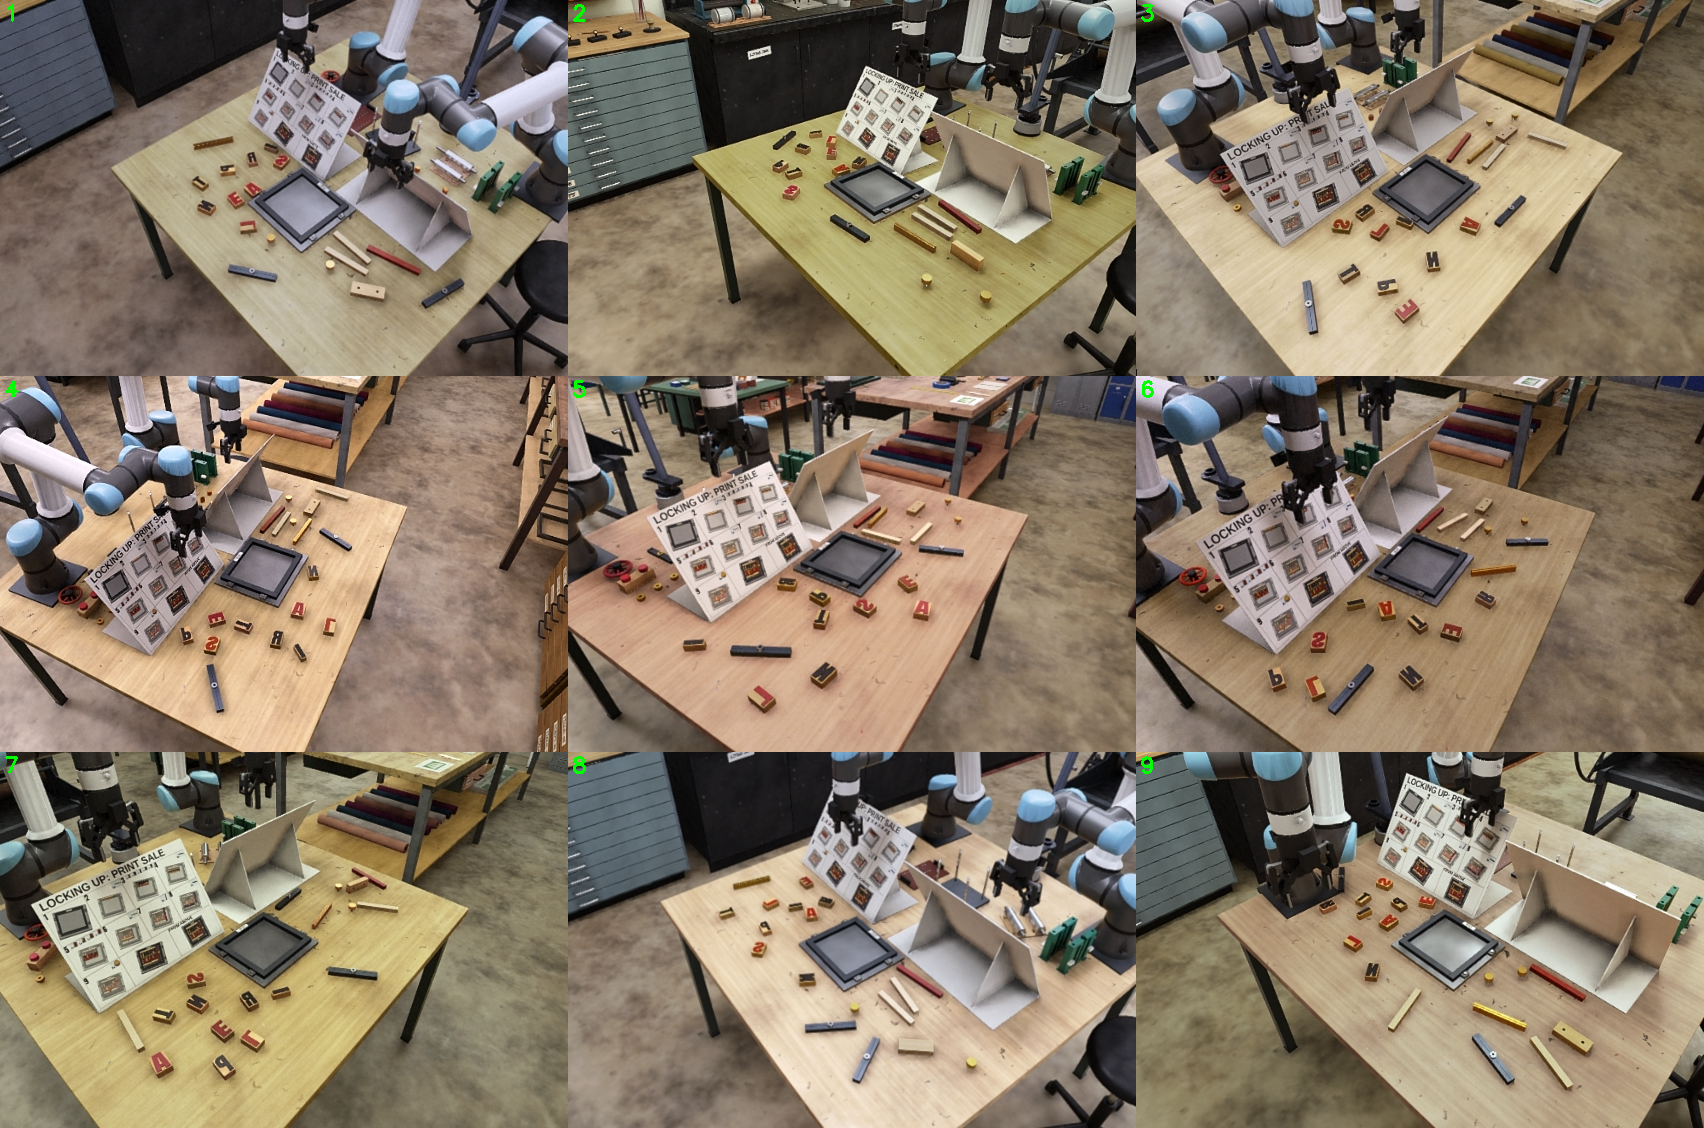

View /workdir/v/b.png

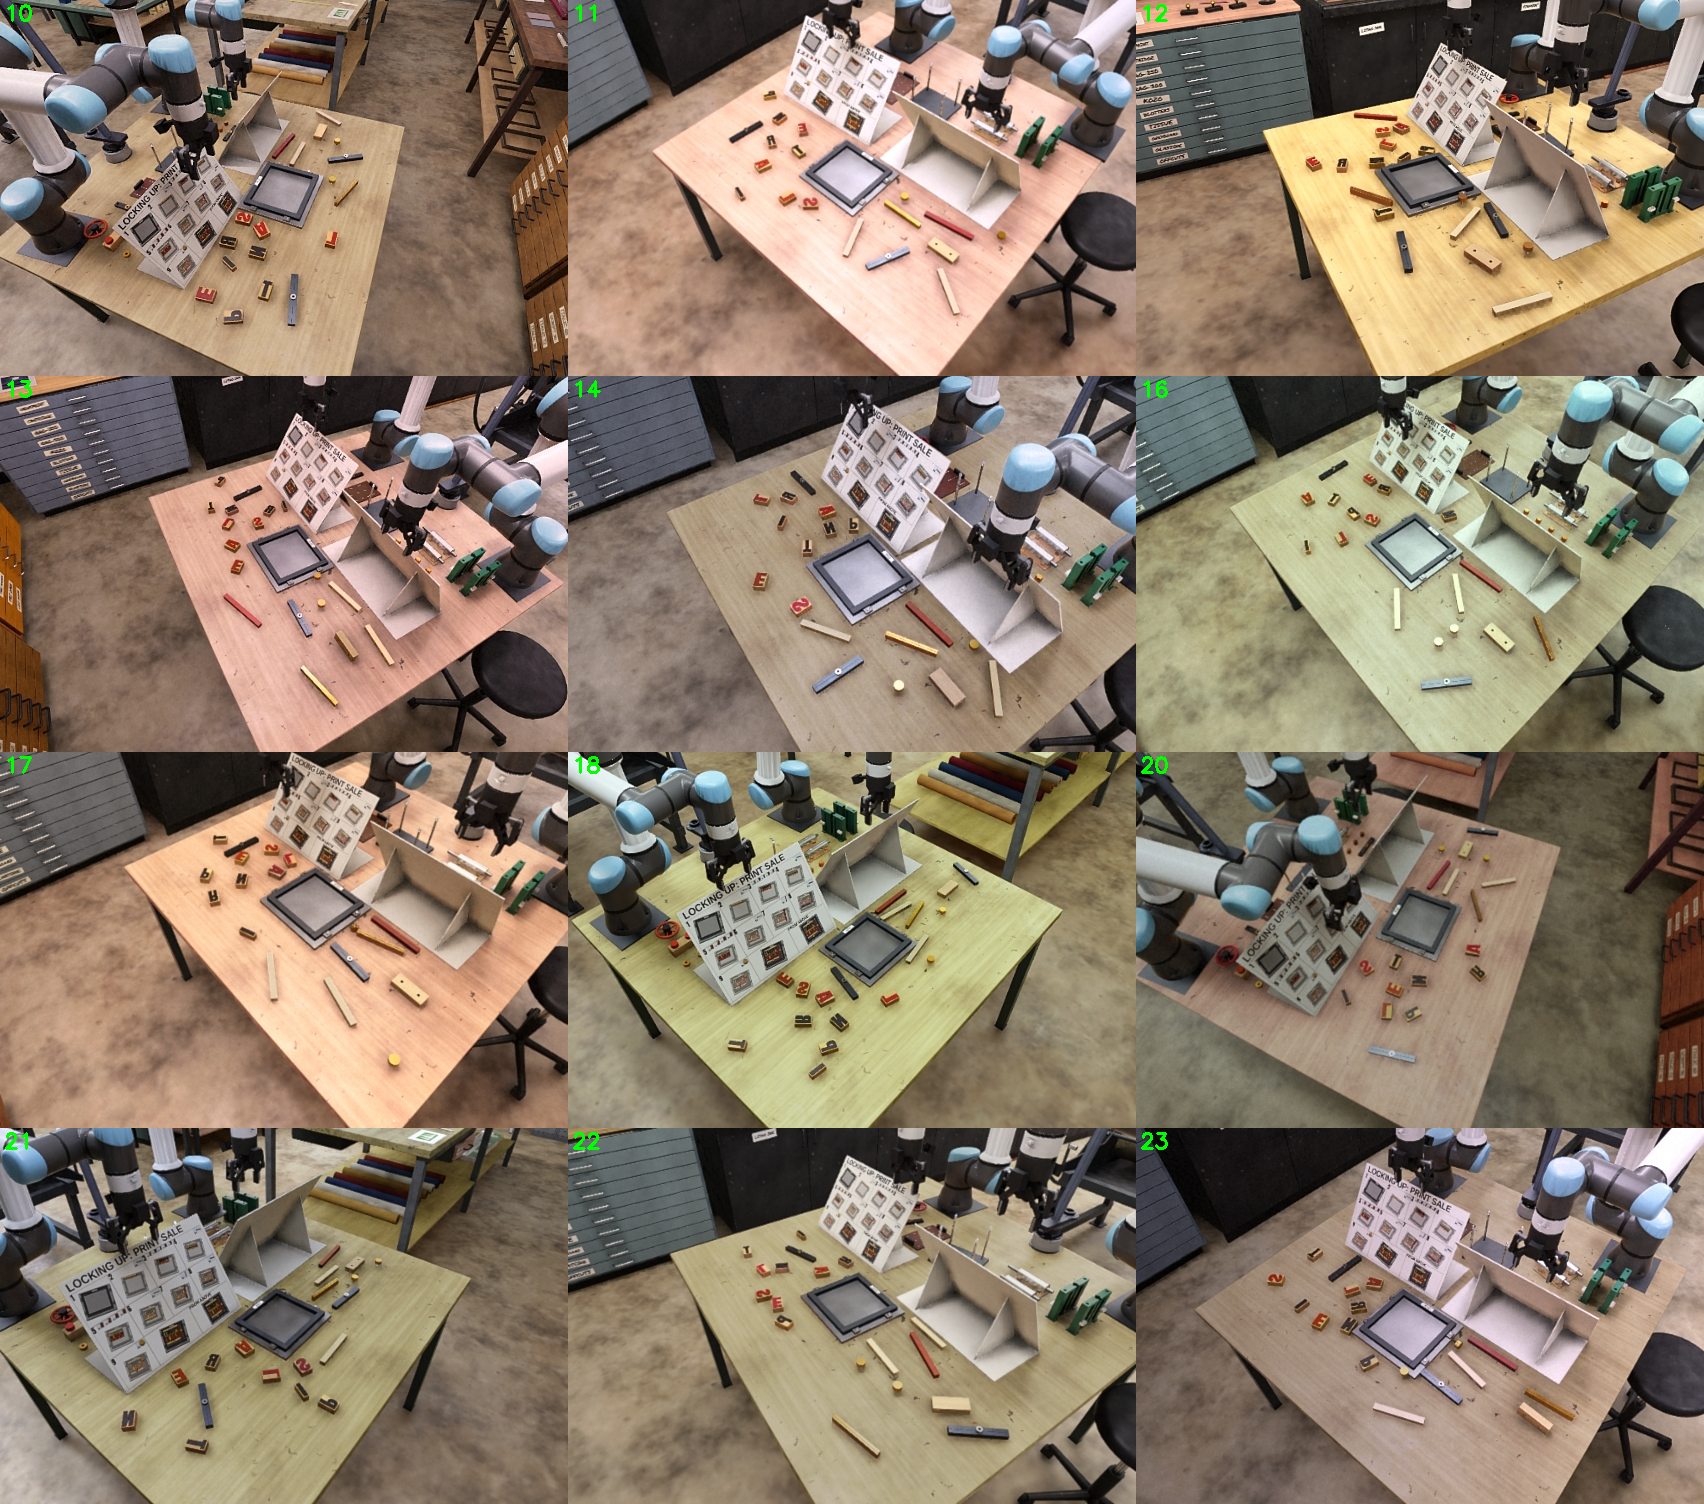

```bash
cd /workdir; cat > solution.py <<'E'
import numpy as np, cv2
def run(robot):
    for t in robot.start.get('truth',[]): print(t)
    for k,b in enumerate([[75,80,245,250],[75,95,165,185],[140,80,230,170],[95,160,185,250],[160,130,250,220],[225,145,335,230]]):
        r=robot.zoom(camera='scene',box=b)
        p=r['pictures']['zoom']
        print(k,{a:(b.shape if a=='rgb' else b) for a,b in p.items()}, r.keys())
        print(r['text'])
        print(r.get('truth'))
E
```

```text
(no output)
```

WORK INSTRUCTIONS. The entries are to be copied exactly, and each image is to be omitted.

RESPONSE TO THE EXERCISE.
View /workdir/v/b.png


```bash
cd /workdir; cat > solution.py <<'E'
import numpy as np, cv2
def run(robot):
    for t in robot.start.get('truth',[]): print(t)
    for k,b in enumerate([[75,80,245,250],[75,95,165,185],[140,80,230,170],[95,160,185,250],[160,130,250,220],[225,145,335,230]]):
        r=robot.zoom(camera='scene',box=b)
        p=r['pictures']['zoom']
        print(k,{a:(b.shape if a=='rgb' else b) for a,b in p.items()}, r.keys())
        print(r['text'])
        print(r.get('truth'))
E
```

```text
(no output)
```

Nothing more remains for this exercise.